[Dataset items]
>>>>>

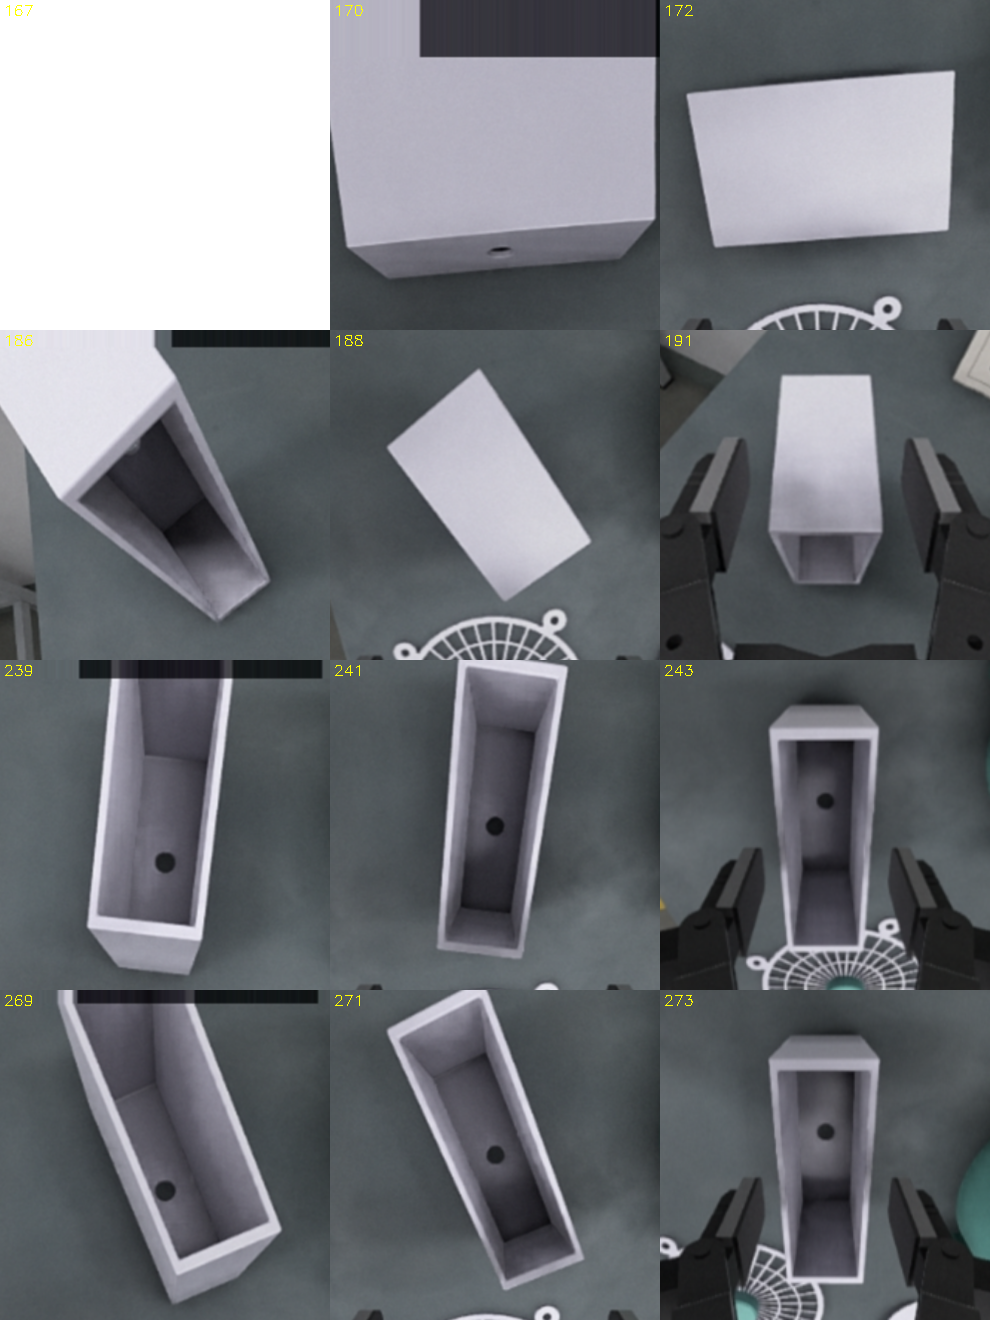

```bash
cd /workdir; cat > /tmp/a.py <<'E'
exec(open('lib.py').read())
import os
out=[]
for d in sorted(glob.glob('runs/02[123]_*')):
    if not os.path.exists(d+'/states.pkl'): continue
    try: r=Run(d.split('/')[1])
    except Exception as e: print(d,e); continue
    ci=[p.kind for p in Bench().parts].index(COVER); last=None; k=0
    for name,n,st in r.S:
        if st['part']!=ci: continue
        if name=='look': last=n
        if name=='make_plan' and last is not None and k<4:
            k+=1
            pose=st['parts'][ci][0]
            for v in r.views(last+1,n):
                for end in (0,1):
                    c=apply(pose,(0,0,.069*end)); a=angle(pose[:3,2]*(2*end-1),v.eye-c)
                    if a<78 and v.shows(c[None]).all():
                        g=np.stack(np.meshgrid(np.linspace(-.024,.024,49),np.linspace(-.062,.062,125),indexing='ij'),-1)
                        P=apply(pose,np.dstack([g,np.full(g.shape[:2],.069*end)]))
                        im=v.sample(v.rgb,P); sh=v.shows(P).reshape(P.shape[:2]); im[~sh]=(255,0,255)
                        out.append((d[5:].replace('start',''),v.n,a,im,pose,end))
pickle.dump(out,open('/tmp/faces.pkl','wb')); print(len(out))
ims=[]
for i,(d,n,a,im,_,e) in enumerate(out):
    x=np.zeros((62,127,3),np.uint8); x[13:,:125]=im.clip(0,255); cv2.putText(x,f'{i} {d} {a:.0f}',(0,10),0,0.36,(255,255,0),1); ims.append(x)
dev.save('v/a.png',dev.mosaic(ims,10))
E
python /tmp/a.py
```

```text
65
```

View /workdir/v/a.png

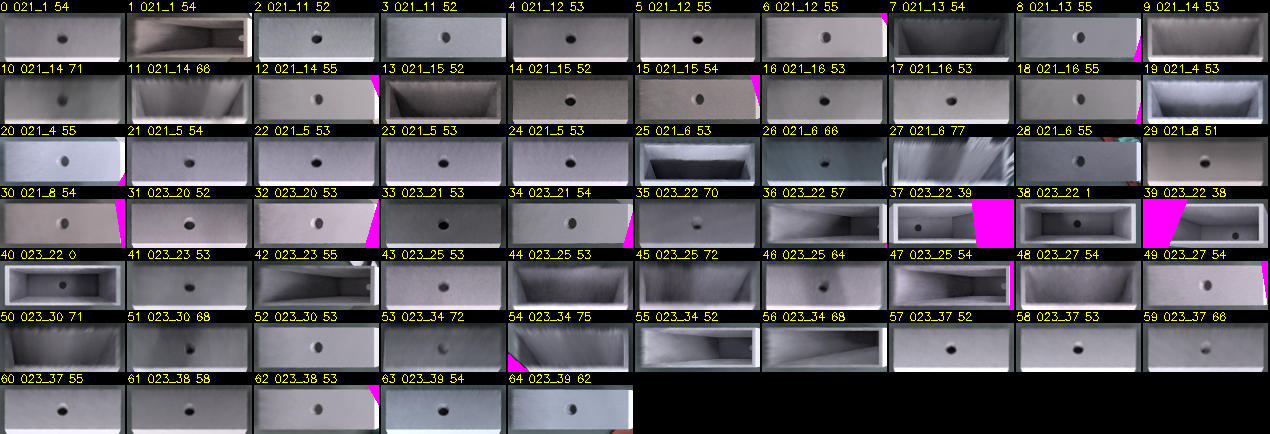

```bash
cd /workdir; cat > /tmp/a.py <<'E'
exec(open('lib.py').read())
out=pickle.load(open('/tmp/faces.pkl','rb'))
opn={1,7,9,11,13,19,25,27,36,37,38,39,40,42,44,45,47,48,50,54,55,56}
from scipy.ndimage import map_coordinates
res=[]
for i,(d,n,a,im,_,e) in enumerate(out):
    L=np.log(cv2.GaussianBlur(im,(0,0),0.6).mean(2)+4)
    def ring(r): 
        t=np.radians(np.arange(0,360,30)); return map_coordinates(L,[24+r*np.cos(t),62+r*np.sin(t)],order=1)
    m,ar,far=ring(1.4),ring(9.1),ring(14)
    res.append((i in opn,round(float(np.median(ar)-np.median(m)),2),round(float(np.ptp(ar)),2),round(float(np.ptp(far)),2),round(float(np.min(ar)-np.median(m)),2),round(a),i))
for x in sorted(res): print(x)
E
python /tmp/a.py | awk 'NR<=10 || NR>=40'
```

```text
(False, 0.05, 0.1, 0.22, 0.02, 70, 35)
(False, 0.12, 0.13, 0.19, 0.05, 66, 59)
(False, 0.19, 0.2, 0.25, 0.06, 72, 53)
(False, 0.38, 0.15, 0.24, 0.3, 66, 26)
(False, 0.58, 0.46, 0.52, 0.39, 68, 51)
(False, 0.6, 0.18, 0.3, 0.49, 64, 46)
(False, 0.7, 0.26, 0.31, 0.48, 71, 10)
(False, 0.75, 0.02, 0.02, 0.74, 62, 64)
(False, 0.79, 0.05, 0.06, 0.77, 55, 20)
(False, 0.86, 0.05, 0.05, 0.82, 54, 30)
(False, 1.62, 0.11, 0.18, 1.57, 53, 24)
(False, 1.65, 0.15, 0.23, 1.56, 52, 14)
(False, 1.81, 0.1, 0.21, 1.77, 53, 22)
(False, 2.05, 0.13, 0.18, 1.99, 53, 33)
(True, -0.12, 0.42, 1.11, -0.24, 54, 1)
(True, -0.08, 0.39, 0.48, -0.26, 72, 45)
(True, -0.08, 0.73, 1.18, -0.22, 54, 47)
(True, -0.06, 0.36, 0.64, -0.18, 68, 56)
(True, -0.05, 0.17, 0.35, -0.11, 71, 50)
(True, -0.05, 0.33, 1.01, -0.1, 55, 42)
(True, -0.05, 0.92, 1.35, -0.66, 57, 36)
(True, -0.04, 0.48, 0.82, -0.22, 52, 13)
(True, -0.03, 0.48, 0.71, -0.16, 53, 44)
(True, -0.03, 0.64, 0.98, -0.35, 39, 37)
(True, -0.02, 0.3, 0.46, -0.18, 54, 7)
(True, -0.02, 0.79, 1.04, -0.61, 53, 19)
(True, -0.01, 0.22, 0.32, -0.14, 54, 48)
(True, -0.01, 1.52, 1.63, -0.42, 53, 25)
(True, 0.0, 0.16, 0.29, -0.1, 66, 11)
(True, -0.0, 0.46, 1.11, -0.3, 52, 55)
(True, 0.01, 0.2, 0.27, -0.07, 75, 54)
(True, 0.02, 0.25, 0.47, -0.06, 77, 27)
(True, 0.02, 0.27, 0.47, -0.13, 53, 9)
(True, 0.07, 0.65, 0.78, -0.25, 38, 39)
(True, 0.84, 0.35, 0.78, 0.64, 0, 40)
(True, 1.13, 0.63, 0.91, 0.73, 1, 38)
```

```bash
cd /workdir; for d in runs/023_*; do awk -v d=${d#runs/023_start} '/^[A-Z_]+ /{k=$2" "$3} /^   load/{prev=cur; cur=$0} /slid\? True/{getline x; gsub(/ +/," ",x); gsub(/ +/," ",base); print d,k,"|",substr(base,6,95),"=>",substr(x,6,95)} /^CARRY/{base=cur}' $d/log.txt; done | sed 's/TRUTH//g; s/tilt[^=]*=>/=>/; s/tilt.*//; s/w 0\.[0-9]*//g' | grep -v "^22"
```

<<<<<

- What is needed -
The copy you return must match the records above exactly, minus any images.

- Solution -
```bash
cd /workdir; cat > /tmp/a.py <<'E'
exec(open('lib.py').read())
import os
out=[]
for d in sorted(glob.glob('runs/02[123]_*')):
    if not os.path.exists(d+'/states.pkl'): continue
    try: r=Run(d.split('/')[1])
    except Exception as e: print(d,e); continue
    ci=[p.kind for p in Bench().parts].index(COVER); last=None; k=0
    for name,n,st in r.S:
        if st['part']!=ci: continue
        if name=='look': last=n
        if name=='make_plan' and last is not None and k<4:
            k+=1
            pose=st['parts'][ci][0]
            for v in r.views(last+1,n):
                for end in (0,1):
                    c=apply(pose,(0,0,.069*end)); a=angle(pose[:3,2]*(2*end-1),v.eye-c)
                    if a<78 and v.shows(c[None]).all():
                        g=np.stack(np.meshgrid(np.linspace(-.024,.024,49),np.linspace(-.062,.062,125),indexing='ij'),-1)
                        P=apply(pose,np.dstack([g,np.full(g.shape[:2],.069*end)]))
                        im=v.sample(v.rgb,P); sh=v.shows(P).reshape(P.shape[:2]); im[~sh]=(255,0,255)
                        out.append((d[5:].replace('start',''),v.n,a,im,pose,end))
pickle.dump(out,open('/tmp/faces.pkl','wb')); print(len(out))
ims=[]
for i,(d,n,a,im,_,e) in enumerate(out):
    x=np.zeros((62,127,3),np.uint8); x[13:,:125]=im.clip(0,255); cv2.putText(x,f'{i} {d} {a:.0f}',(0,10),0,0.36,(255,255,0),1); ims.append(x)
dev.save('v/a.png',dev.mosaic(ims,10))
E
python /tmp/a.py
```

```text
65
```

View /workdir/v/a.png


```bash
cd /workdir; cat > /tmp/a.py <<'E'
exec(open('lib.py').read())
out=pickle.load(open('/tmp/faces.pkl','rb'))
opn={1,7,9,11,13,19,25,27,36,37,38,39,40,42,44,45,47,48,50,54,55,56}
from scipy.ndimage import map_coordinates
res=[]
for i,(d,n,a,im,_,e) in enumerate(out):
    L=np.log(cv2.GaussianBlur(im,(0,0),0.6).mean(2)+4)
    def ring(r): 
        t=np.radians(np.arange(0,360,30)); return map_coordinates(L,[24+r*np.cos(t),62+r*np.sin(t)],order=1)
    m,ar,far=ring(1.4),ring(9.1),ring(14)
    res.append((i in opn,round(float(np.median(ar)-np.median(m)),2),round(float(np.ptp(ar)),2),round(float(np.ptp(far)),2),round(float(np.min(ar)-np.median(m)),2),round(a),i))
for x in sorted(res): print(x)
E
python /tmp/a.py | awk 'NR<=10 || NR>=40'
```

```text
(False, 0.05, 0.1, 0.22, 0.02, 70, 35)
(False, 0.12, 0.13, 0.19, 0.05, 66, 59)
(False, 0.19, 0.2, 0.25, 0.06, 72, 53)
(False, 0.38, 0.15, 0.24, 0.3, 66, 26)
(False, 0.58, 0.46, 0.52, 0.39, 68, 51)
(False, 0.6, 0.18, 0.3, 0.49, 64, 46)
(False, 0.7, 0.26, 0.31, 0.48, 71, 10)
(False, 0.75, 0.02, 0.02, 0.74, 62, 64)
(False, 0.79, 0.05, 0.06, 0.77, 55, 20)
(False, 0.86, 0.05, 0.05, 0.82, 54, 30)
(False, 1.62, 0.11, 0.18, 1.57, 53, 24)
(False, 1.65, 0.15, 0.23, 1.56, 52, 14)
(False, 1.81, 0.1, 0.21, 1.77, 53, 22)
(False, 2.05, 0.13, 0.18, 1.99, 53, 33)
(True, -0.12, 0.42, 1.11, -0.24, 54, 1)
(True, -0.08, 0.39, 0.48, -0.26, 72, 45)
(True, -0.08, 0.73, 1.18, -0.22, 54, 47)
(True, -0.06, 0.36, 0.64, -0.18, 68, 56)
(True, -0.05, 0.17, 0.35, -0.11, 71, 50)
(True, -0.05, 0.33, 1.01, -0.1, 55, 42)
(True, -0.05, 0.92, 1.35, -0.66, 57, 36)
(True, -0.04, 0.48, 0.82, -0.22, 52, 13)
(True, -0.03, 0.48, 0.71, -0.16, 53, 44)
(True, -0.03, 0.64, 0.98, -0.35, 39, 37)
(True, -0.02, 0.3, 0.46, -0.18, 54, 7)
(True, -0.02, 0.79, 1.04, -0.61, 53, 19)
(True, -0.01, 0.22, 0.32, -0.14, 54, 48)
(True, -0.01, 1.52, 1.63, -0.42, 53, 25)
(True, 0.0, 0.16, 0.29, -0.1, 66, 11)
(True, -0.0, 0.46, 1.11, -0.3, 52, 55)
(True, 0.01, 0.2, 0.27, -0.07, 75, 54)
(True, 0.02, 0.25, 0.47, -0.06, 77, 27)
(True, 0.02, 0.27, 0.47, -0.13, 53, 9)
(True, 0.07, 0.65, 0.78, -0.25, 38, 39)
(True, 0.84, 0.35, 0.78, 0.64, 0, 40)
(True, 1.13, 0.63, 0.91, 0.73, 1, 38)
```

```bash
cd /workdir; for d in runs/023_*; do awk -v d=${d#runs/023_start} '/^[A-Z_]+ /{k=$2" "$3} /^   load/{prev=cur; cur=$0} /slid\? True/{getline x; gsub(/ +/," ",x); gsub(/ +/," ",base); print d,k,"|",substr(base,6,95),"=>",substr(x,6,95)} /^CARRY/{base=cur}' $d/log.txt; done | sed 's/TRUTH//g; s/tilt[^=]*=>/=>/; s/tilt.*//; s/w 0\.[0-9]*//g' | grep -v "^22"
```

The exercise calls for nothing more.